Dalam kerangka Maqashid Syariah ini, teks hadits Abu Dawud di atas bisa diinterpretasikan sebagai sanksi tegas yang mendidik atas pelanggaran yang dilakukan seorang anak. Sanksi ini harus disesuaikan dengan tujuan pendidikan dan diselaraskan dengan usia tumbuh kembang anak. Misalnya, bentuk sanksinya adalah dijauhkan dari mainan, atau dikurangi jam main yang biasa dimiliki sebelumnya, atau dengan melakukan kerja-kerja sosial untuk kepentingan keluarga dan masyarakat.
Dalam kerangka Maqashid Syariah, sanksi ini diperlukan untuk menumbuhkan kesadaran anak tentang pentingnya komitmen pada aturan main atau kesepakatan. Sanksi ini harus lebih tegas lagi, jika berhadapan dengan anak-anak pelaku kejahatan yang merusak secara sosial.
Seperti disinyalir dalam berbagai berita, semua kejahatan yang dilakukan orang dewasa, juga dilakukan anak di bawah umur. Mulai dari mencuri, berbuat cabul, melecehkan secara seksual, bahkan memperkosa dan membunuh.
Dalam konteks mendidik mereka agar tidak menjadi pelaku kejahatan, atau agar tidak mengulangi perbuatan kriminal, sanksi tegas itu diberlakukan. Islam, sebagaimana ditegaskan hadits Nabi Saw (Sahih Bukhari, no. 2484), tidak hanya menganjurkan perlindungan manusia agar tidak menjadi korban kezaliman, tetapi juga dilindungi agar tidak menjadi pelaku.
Pada konteks perlindungan seorang anak dari kemungkinan menjadi pelaku kejahatan, atau mengulangi kejahatan yang dilakukannya, teks hadits pemukulan anak itu bisa dirujuk dan dimaknai ulang yang lebih relevan dan kontekstual.
Demikian penjelasan terkait hadis tentang pemukulan anak dalam perspektif maqashid syariah.
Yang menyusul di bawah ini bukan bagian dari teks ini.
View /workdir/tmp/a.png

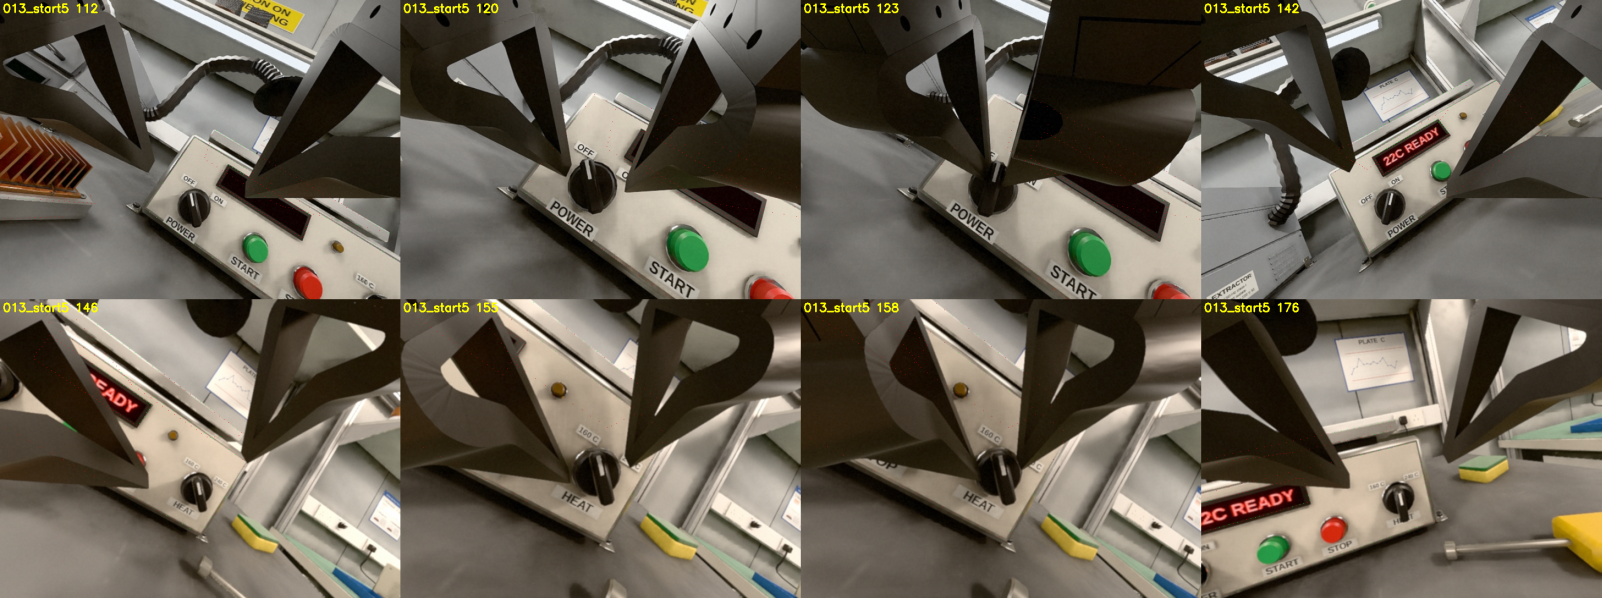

Semoga bermanfaat. []
[1] Ahmad bin Husain al-Baihaqi, as-Sunan al-Kubra, editor: Muhammad Abd al-Qadir ‘Atha (Beirut: Dar al-Kutub al-‘Ilmiyah, 2003), vol. 2, hal. 324, no. hadits: 3236.
[2] International Islamic Center for Population Studies and Research al-Azhar University, The Islamic Perspective on Protecting Children from Violence and Harmful Practices, (Cario: UNICEF, 2016), hal. 81.
[3] Lihat misalnya: Abdullah Nashih ‘Ulwan, Tarbiyat al-Awlad, vol. 1, hal. 60-65; asy-Syantut, Tarbiyat al-Awlad, hal. 66-69; International Islamic Center for Population Studies and Research al-Azhar University, The Islamic Perspective on Protecting Children from Violence and Harmful Practices, hal. 76-81.
[4] Lihat: Muhammad ath-Thahir bin Asyur, Tafsir at-Tahrir wa at-Tanwir, (Tunis: Dar Sahnun, 1997), juz 5, hal. 44. Untuk analisis lebih lengkap dengan kerangka Maqashid Syari’ah Ibn Asyur bisa dilihat di: Ismail al-Hasani, Nazhariyat al-Maqashid ‘ind Ibn Asyur, (Virginia: IIIT, 1995), hal. 207-210.